Velthandros and Chrysantza, an erotic romance in verse, is preserved in one miscellaneous manuscript of the XVI c. Belonging to the tradition of the late byzantine erotic narratives written in the vernacular, Velthandros and Chrysantza has been heavily influenced by Kallimachos and Chrysorrhoe, a romance of the early XIV c. which the author of Velthandros and Chrysantza seems to parody, at least in some cases. We cannot determine the date of the composition of the original text with any accuracy; however, in all probability the original text was subsequently reworked by Manolis Limenitis, a Rhodian poet of the second half of the XV c.

The author narrates the adventures and wanderings in the southern part of Asia Minor of Velthandros, the exiled and beleaguered second son of the emperor of the “Roman” state, and Chrysantza, the only daughter of the king of Antioch. Some of those adventures are rather tragic and take place in a definite place, the Seldjuk and Frankish states that have been established in Asia Minor, Cilicia and northern Syria after the battle of Mantzikert (1071), while other events seem to belong to an imaginary world, a world of dreams (e.g., the River of Fire, or the Castle of Love). The story has a happy end: the young couple ascends the royal throne. Although Death is not absent, his power is limited to some lesser figures which succumb to his authority; Eros is the undisputed winner.

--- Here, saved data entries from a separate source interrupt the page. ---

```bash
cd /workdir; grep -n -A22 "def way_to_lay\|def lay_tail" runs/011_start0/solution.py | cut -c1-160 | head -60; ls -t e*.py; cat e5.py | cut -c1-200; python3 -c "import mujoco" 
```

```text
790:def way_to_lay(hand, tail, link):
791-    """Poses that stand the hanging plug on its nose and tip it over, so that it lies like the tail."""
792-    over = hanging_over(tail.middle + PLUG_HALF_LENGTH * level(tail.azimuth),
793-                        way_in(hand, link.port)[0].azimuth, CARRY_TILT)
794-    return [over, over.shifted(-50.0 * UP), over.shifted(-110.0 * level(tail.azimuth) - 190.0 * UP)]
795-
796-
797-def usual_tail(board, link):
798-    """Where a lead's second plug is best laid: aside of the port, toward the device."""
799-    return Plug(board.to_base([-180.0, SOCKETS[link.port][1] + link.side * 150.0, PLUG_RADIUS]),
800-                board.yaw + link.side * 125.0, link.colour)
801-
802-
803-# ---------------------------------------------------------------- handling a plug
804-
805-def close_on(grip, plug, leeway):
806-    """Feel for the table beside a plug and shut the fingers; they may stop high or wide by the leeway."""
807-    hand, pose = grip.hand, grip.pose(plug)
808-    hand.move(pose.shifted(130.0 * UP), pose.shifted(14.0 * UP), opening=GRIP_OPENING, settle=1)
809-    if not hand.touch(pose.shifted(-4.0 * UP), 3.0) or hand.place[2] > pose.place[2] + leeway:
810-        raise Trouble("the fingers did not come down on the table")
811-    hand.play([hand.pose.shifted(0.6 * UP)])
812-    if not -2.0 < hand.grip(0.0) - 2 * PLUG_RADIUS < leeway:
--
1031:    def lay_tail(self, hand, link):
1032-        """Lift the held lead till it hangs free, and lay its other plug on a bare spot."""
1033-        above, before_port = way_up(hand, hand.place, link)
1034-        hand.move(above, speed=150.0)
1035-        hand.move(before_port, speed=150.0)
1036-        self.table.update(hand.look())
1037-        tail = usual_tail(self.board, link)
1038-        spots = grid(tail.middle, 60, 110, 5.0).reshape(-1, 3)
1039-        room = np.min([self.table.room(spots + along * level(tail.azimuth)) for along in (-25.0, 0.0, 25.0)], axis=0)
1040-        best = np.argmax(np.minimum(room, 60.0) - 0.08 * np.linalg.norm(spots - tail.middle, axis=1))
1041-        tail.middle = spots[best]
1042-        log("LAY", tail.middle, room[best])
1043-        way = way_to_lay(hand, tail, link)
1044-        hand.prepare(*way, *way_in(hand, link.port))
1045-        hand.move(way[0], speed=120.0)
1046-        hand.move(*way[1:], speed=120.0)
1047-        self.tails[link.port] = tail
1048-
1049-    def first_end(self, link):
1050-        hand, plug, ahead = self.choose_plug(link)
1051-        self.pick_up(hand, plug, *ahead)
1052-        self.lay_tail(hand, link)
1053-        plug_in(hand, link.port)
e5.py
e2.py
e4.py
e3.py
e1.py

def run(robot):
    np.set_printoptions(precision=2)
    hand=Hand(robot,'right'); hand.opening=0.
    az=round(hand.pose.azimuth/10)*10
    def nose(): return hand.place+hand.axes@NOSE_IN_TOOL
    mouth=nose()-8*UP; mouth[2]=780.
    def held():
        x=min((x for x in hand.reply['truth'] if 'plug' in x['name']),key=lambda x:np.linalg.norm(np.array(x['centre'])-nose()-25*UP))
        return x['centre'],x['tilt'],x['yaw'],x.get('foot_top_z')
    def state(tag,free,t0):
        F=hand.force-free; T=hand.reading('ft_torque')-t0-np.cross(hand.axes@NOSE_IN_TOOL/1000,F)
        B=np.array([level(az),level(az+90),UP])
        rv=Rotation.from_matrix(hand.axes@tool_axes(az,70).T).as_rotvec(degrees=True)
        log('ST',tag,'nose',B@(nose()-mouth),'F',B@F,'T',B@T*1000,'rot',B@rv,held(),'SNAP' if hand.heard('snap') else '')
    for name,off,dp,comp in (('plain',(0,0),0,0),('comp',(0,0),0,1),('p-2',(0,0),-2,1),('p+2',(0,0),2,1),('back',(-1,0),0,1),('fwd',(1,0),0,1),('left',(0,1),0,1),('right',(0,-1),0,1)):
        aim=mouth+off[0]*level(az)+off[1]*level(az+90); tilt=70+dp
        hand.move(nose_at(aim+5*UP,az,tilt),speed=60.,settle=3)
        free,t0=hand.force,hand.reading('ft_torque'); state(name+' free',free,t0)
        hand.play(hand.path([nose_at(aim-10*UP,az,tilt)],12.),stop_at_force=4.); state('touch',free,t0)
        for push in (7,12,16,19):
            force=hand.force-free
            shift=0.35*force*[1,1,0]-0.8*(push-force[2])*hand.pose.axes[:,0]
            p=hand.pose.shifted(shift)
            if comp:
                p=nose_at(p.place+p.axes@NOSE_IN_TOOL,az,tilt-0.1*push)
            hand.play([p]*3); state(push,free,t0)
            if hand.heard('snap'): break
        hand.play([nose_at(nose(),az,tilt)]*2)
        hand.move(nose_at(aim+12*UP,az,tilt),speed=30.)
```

This edition is more complete than the numerous editions of the same text of the past. In the introduction Yannis Polemis, professor at the Athens University, discusses the manuscript tradition of the text, its authorship, its relations with other texts, its plot, composition and structure, its motifs and sources, the possible influences of Velthandros and Chrysantza upon other vernacular texts, its language and its meter.

The edition of the text with a facing translation is followed by various notes dealing with the constitution and the interpretation of the text. In an Appendix four texts presenting a certain similarity with Velthandros and Chrysantza are to found: a new edition of a poem on the city of Theodoro in Crimea, written in a style more elevated than that of Velthandros and Chrysantza by the hieromonk Matthew near the end of the XIV c., a new edition of a prose allegorical narrative of Neilos Malliasenos, probably written at the beginning of the same c., a translation of a passage of a long poem of Jalal al-Din Rumi, the great Persian mystic of the XIII c., and some extracts from a comedy of Alexis Solomos published in 1943, at the time of the German occupation of Greece; that play took advantage, in a rather audacious manner, of the story of Velthandros and Chrysantza, which had been quite popular at least until the middle of the previous century.